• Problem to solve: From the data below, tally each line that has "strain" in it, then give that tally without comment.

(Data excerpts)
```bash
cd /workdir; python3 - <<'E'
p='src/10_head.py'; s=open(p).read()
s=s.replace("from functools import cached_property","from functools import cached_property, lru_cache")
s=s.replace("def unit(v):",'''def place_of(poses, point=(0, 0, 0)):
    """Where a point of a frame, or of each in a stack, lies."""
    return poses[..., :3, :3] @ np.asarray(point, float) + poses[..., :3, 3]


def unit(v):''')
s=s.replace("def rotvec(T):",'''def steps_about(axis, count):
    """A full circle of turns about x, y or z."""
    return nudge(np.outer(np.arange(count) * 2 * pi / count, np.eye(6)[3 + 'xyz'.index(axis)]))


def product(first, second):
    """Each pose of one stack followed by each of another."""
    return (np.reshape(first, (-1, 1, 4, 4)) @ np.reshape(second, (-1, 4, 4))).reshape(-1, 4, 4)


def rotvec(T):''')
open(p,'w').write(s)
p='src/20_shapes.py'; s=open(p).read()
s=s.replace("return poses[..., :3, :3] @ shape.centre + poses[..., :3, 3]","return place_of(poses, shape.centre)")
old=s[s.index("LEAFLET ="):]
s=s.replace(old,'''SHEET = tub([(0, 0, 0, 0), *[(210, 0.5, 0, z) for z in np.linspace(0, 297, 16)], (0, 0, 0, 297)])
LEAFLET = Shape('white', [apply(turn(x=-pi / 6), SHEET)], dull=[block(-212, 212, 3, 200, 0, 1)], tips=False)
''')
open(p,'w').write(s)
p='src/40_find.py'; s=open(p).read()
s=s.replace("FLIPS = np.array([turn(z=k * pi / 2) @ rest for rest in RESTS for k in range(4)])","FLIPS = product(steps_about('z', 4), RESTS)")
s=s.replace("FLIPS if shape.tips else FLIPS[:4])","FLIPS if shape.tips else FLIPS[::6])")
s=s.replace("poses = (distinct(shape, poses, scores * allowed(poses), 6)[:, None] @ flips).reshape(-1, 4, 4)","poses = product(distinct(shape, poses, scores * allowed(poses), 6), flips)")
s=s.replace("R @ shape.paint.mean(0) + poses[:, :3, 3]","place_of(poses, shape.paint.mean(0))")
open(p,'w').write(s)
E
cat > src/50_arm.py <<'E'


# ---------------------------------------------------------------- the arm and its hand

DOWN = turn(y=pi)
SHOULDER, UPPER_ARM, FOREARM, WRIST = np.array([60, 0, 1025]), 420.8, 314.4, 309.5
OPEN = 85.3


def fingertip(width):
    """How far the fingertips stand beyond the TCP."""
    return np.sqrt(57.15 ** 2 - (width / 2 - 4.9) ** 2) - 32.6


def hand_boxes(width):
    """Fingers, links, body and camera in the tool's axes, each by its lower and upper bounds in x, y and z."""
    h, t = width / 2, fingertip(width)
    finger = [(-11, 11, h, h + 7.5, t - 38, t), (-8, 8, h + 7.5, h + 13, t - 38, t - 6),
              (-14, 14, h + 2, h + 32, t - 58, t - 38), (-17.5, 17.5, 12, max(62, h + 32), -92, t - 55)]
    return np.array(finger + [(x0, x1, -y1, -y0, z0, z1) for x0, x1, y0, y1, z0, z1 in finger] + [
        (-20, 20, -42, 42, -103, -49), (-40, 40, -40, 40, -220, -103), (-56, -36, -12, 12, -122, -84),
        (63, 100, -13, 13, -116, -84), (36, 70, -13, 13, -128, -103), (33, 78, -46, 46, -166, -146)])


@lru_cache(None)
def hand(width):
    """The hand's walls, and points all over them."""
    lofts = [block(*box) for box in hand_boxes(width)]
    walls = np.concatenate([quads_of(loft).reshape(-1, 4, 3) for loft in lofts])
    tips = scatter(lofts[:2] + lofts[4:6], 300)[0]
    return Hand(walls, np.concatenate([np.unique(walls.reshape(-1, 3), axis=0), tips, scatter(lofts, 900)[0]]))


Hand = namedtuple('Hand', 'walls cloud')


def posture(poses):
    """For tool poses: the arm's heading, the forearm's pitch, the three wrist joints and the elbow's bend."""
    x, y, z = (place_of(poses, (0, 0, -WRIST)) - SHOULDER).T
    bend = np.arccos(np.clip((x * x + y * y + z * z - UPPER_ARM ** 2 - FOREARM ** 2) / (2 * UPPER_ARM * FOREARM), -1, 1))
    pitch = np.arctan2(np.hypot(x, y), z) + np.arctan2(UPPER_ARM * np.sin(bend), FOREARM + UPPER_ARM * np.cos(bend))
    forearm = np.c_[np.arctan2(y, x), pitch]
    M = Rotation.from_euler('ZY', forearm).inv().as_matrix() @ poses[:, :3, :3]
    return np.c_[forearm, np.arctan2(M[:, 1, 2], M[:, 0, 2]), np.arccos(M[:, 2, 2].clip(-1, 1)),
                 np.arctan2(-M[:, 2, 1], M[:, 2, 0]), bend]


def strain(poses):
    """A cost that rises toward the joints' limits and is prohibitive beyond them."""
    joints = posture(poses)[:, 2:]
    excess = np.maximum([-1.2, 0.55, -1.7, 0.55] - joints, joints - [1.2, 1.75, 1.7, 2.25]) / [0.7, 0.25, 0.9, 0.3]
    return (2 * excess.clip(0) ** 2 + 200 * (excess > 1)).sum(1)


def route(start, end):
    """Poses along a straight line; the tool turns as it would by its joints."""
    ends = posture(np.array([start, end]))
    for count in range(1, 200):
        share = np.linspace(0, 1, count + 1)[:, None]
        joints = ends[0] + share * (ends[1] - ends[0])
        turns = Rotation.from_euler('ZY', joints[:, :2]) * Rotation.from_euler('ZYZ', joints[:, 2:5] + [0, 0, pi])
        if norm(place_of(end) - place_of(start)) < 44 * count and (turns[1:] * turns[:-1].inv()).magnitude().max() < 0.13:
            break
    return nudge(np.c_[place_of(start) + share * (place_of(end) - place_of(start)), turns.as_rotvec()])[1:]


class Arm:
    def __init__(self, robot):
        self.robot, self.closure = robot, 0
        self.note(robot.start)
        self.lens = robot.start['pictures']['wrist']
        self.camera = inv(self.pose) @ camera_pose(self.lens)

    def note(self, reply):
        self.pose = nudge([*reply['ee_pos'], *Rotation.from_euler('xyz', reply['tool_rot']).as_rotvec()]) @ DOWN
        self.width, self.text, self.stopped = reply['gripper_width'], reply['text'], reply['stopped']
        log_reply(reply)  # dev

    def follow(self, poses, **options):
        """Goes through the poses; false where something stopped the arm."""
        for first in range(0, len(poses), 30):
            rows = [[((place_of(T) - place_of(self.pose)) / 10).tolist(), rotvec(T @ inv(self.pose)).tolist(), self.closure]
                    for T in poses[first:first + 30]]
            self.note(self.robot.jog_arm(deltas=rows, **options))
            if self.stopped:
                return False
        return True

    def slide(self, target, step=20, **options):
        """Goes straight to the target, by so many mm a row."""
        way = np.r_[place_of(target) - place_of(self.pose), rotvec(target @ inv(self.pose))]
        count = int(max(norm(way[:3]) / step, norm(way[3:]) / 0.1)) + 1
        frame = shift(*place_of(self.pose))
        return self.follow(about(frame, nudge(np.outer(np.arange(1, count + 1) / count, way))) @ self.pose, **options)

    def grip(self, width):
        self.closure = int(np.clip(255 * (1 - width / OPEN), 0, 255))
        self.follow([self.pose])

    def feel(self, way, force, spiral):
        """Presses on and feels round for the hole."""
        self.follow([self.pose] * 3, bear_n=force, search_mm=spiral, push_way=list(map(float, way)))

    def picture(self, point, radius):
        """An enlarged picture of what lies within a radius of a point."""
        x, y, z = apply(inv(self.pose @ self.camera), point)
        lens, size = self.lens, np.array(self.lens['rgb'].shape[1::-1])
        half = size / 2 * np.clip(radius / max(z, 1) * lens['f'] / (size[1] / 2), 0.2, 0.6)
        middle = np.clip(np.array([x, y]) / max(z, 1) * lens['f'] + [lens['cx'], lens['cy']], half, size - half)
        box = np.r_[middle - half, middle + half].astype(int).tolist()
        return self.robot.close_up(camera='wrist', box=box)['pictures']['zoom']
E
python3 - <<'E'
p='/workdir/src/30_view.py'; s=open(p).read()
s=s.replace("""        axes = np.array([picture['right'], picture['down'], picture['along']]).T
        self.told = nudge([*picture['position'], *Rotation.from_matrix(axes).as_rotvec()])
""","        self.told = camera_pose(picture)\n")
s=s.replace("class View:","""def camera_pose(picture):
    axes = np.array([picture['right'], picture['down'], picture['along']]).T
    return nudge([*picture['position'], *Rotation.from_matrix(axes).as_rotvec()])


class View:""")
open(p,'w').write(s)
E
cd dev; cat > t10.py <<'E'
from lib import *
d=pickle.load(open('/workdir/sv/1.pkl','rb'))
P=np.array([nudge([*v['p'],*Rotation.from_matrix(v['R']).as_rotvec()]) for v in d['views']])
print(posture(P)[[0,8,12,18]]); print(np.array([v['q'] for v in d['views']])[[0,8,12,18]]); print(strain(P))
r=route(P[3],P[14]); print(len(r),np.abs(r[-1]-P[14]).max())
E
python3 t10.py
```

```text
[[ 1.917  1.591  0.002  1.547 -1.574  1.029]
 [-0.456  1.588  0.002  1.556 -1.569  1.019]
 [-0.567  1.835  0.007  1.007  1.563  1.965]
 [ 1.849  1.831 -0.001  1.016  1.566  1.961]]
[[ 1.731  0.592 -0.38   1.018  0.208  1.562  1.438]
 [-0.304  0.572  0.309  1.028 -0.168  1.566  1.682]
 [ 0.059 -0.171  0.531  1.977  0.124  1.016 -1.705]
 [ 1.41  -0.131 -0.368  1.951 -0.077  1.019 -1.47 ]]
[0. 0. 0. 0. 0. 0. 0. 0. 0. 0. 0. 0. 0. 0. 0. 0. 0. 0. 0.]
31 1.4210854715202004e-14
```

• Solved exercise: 2